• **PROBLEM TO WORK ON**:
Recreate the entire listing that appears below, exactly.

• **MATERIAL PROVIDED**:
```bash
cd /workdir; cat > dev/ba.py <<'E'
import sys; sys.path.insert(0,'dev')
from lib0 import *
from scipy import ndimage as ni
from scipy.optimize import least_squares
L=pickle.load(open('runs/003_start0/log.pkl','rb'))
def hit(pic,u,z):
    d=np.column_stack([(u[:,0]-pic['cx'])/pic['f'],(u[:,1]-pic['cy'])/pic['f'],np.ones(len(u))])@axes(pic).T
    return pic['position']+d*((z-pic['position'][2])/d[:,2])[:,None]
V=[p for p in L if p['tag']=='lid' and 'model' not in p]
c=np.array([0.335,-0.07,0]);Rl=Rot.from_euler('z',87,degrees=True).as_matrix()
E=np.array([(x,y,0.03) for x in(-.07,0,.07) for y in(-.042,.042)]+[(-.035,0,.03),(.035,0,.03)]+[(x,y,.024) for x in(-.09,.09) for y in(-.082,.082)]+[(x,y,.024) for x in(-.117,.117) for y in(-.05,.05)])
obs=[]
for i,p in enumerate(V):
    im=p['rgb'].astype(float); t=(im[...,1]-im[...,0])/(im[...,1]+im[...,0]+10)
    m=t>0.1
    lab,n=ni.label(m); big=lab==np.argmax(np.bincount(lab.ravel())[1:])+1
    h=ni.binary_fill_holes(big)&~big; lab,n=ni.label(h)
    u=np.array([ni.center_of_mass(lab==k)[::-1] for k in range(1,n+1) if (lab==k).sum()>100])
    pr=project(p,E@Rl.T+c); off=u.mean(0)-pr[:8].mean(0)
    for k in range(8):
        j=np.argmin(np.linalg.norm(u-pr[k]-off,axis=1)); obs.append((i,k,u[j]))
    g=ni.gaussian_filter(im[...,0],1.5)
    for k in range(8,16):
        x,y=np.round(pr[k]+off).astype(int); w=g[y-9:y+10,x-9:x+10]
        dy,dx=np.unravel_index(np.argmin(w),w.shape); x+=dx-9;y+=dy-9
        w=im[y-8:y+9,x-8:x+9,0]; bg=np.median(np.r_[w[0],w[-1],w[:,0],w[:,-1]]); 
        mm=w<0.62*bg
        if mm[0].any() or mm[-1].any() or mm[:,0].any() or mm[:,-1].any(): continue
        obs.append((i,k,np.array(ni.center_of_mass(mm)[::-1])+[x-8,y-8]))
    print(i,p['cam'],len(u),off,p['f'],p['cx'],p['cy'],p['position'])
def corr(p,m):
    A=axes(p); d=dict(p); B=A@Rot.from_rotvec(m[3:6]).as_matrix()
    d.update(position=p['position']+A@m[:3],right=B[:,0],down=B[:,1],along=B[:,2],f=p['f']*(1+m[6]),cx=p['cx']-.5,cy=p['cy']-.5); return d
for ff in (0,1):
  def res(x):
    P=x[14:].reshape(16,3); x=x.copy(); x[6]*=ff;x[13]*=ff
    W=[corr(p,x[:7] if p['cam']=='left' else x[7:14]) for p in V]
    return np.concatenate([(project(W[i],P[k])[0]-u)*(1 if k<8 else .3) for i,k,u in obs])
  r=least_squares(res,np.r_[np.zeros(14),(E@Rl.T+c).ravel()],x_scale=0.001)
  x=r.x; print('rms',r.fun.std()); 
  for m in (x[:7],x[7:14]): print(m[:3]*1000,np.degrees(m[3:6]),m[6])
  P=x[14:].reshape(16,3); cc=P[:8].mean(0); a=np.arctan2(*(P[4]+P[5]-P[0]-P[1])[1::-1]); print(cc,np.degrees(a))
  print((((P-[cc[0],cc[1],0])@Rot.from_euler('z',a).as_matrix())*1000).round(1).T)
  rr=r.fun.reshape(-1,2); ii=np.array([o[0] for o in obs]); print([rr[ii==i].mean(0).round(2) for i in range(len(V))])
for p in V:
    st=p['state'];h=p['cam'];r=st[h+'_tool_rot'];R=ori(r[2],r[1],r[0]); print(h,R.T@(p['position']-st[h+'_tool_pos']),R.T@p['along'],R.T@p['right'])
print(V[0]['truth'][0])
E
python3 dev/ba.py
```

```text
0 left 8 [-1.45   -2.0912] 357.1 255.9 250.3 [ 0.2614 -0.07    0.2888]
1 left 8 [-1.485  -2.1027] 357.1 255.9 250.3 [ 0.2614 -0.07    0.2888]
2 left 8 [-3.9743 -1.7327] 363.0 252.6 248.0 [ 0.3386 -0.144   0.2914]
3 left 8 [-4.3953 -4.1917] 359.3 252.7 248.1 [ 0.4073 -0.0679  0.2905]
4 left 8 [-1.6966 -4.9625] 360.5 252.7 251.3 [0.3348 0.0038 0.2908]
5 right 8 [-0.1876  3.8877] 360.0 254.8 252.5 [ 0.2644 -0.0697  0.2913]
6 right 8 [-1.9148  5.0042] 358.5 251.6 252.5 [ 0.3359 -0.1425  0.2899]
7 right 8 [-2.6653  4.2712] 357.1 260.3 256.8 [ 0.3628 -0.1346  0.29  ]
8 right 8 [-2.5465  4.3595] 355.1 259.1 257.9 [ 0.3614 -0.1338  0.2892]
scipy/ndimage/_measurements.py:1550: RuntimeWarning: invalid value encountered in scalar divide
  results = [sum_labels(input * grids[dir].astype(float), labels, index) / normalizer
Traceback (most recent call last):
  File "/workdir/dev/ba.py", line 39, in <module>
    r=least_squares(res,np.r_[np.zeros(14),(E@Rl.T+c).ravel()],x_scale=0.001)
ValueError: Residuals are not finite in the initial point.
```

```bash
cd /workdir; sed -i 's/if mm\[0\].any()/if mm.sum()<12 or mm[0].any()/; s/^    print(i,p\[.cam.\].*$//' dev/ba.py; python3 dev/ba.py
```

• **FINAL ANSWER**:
```bash
cd /workdir; cat > dev/ba.py <<'E'
import sys; sys.path.insert(0,'dev')
from lib0 import *
from scipy import ndimage as ni
from scipy.optimize import least_squares
L=pickle.load(open('runs/003_start0/log.pkl','rb'))
def hit(pic,u,z):
    d=np.column_stack([(u[:,0]-pic['cx'])/pic['f'],(u[:,1]-pic['cy'])/pic['f'],np.ones(len(u))])@axes(pic).T
    return pic['position']+d*((z-pic['position'][2])/d[:,2])[:,None]
V=[p for p in L if p['tag']=='lid' and 'model' not in p]
c=np.array([0.335,-0.07,0]);Rl=Rot.from_euler('z',87,degrees=True).as_matrix()
E=np.array([(x,y,0.03) for x in(-.07,0,.07) for y in(-.042,.042)]+[(-.035,0,.03),(.035,0,.03)]+[(x,y,.024) for x in(-.09,.09) for y in(-.082,.082)]+[(x,y,.024) for x in(-.117,.117) for y in(-.05,.05)])
obs=[]
for i,p in enumerate(V):
    im=p['rgb'].astype(float); t=(im[...,1]-im[...,0])/(im[...,1]+im[...,0]+10)
    m=t>0.1
    lab,n=ni.label(m); big=lab==np.argmax(np.bincount(lab.ravel())[1:])+1
    h=ni.binary_fill_holes(big)&~big; lab,n=ni.label(h)
    u=np.array([ni.center_of_mass(lab==k)[::-1] for k in range(1,n+1) if (lab==k).sum()>100])
    pr=project(p,E@Rl.T+c); off=u.mean(0)-pr[:8].mean(0)
    for k in range(8):
        j=np.argmin(np.linalg.norm(u-pr[k]-off,axis=1)); obs.append((i,k,u[j]))
    g=ni.gaussian_filter(im[...,0],1.5)
    for k in range(8,16):
        x,y=np.round(pr[k]+off).astype(int); w=g[y-9:y+10,x-9:x+10]
        dy,dx=np.unravel_index(np.argmin(w),w.shape); x+=dx-9;y+=dy-9
        w=im[y-8:y+9,x-8:x+9,0]; bg=np.median(np.r_[w[0],w[-1],w[:,0],w[:,-1]]); 
        mm=w<0.62*bg
        if mm[0].any() or mm[-1].any() or mm[:,0].any() or mm[:,-1].any(): continue
        obs.append((i,k,np.array(ni.center_of_mass(mm)[::-1])+[x-8,y-8]))
    print(i,p['cam'],len(u),off,p['f'],p['cx'],p['cy'],p['position'])
def corr(p,m):
    A=axes(p); d=dict(p); B=A@Rot.from_rotvec(m[3:6]).as_matrix()
    d.update(position=p['position']+A@m[:3],right=B[:,0],down=B[:,1],along=B[:,2],f=p['f']*(1+m[6]),cx=p['cx']-.5,cy=p['cy']-.5); return d
for ff in (0,1):
  def res(x):
    P=x[14:].reshape(16,3); x=x.copy(); x[6]*=ff;x[13]*=ff
    W=[corr(p,x[:7] if p['cam']=='left' else x[7:14]) for p in V]
    return np.concatenate([(project(W[i],P[k])[0]-u)*(1 if k<8 else .3) for i,k,u in obs])
  r=least_squares(res,np.r_[np.zeros(14),(E@Rl.T+c).ravel()],x_scale=0.001)
  x=r.x; print('rms',r.fun.std()); 
  for m in (x[:7],x[7:14]): print(m[:3]*1000,np.degrees(m[3:6]),m[6])
  P=x[14:].reshape(16,3); cc=P[:8].mean(0); a=np.arctan2(*(P[4]+P[5]-P[0]-P[1])[1::-1]); print(cc,np.degrees(a))
  print((((P-[cc[0],cc[1],0])@Rot.from_euler('z',a).as_matrix())*1000).round(1).T)
  rr=r.fun.reshape(-1,2); ii=np.array([o[0] for o in obs]); print([rr[ii==i].mean(0).round(2) for i in range(len(V))])
for p in V:
    st=p['state'];h=p['cam'];r=st[h+'_tool_rot'];R=ori(r[2],r[1],r[0]); print(h,R.T@(p['position']-st[h+'_tool_pos']),R.T@p['along'],R.T@p['right'])
print(V[0]['truth'][0])
E
python3 dev/ba.py
```

```text
0 left 8 [-1.45   -2.0912] 357.1 255.9 250.3 [ 0.2614 -0.07    0.2888]
1 left 8 [-1.485  -2.1027] 357.1 255.9 250.3 [ 0.2614 -0.07    0.2888]
2 left 8 [-3.9743 -1.7327] 363.0 252.6 248.0 [ 0.3386 -0.144   0.2914]
3 left 8 [-4.3953 -4.1917] 359.3 252.7 248.1 [ 0.4073 -0.0679  0.2905]
4 left 8 [-1.6966 -4.9625] 360.5 252.7 251.3 [0.3348 0.0038 0.2908]
5 right 8 [-0.1876  3.8877] 360.0 254.8 252.5 [ 0.2644 -0.0697  0.2913]
6 right 8 [-1.9148  5.0042] 358.5 251.6 252.5 [ 0.3359 -0.1425  0.2899]
7 right 8 [-2.6653  4.2712] 357.1 260.3 256.8 [ 0.3628 -0.1346  0.29  ]
8 right 8 [-2.5465  4.3595] 355.1 259.1 257.9 [ 0.3614 -0.1338  0.2892]
scipy/ndimage/_measurements.py:1550: RuntimeWarning: invalid value encountered in scalar divide
  results = [sum_labels(input * grids[dir].astype(float), labels, index) / normalizer
Traceback (most recent call last):
  File "/workdir/dev/ba.py", line 39, in <module>
    r=least_squares(res,np.r_[np.zeros(14),(E@Rl.T+c).ravel()],x_scale=0.001)
ValueError: Residuals are not finite in the initial point.
```

```bash
cd /workdir; sed -i 's/if mm\[0\].any()/if mm.sum()<12 or mm[0].any()/; s/^    print(i,p\[.cam.\].*$//' dev/ba.py; python3 dev/ba.py
```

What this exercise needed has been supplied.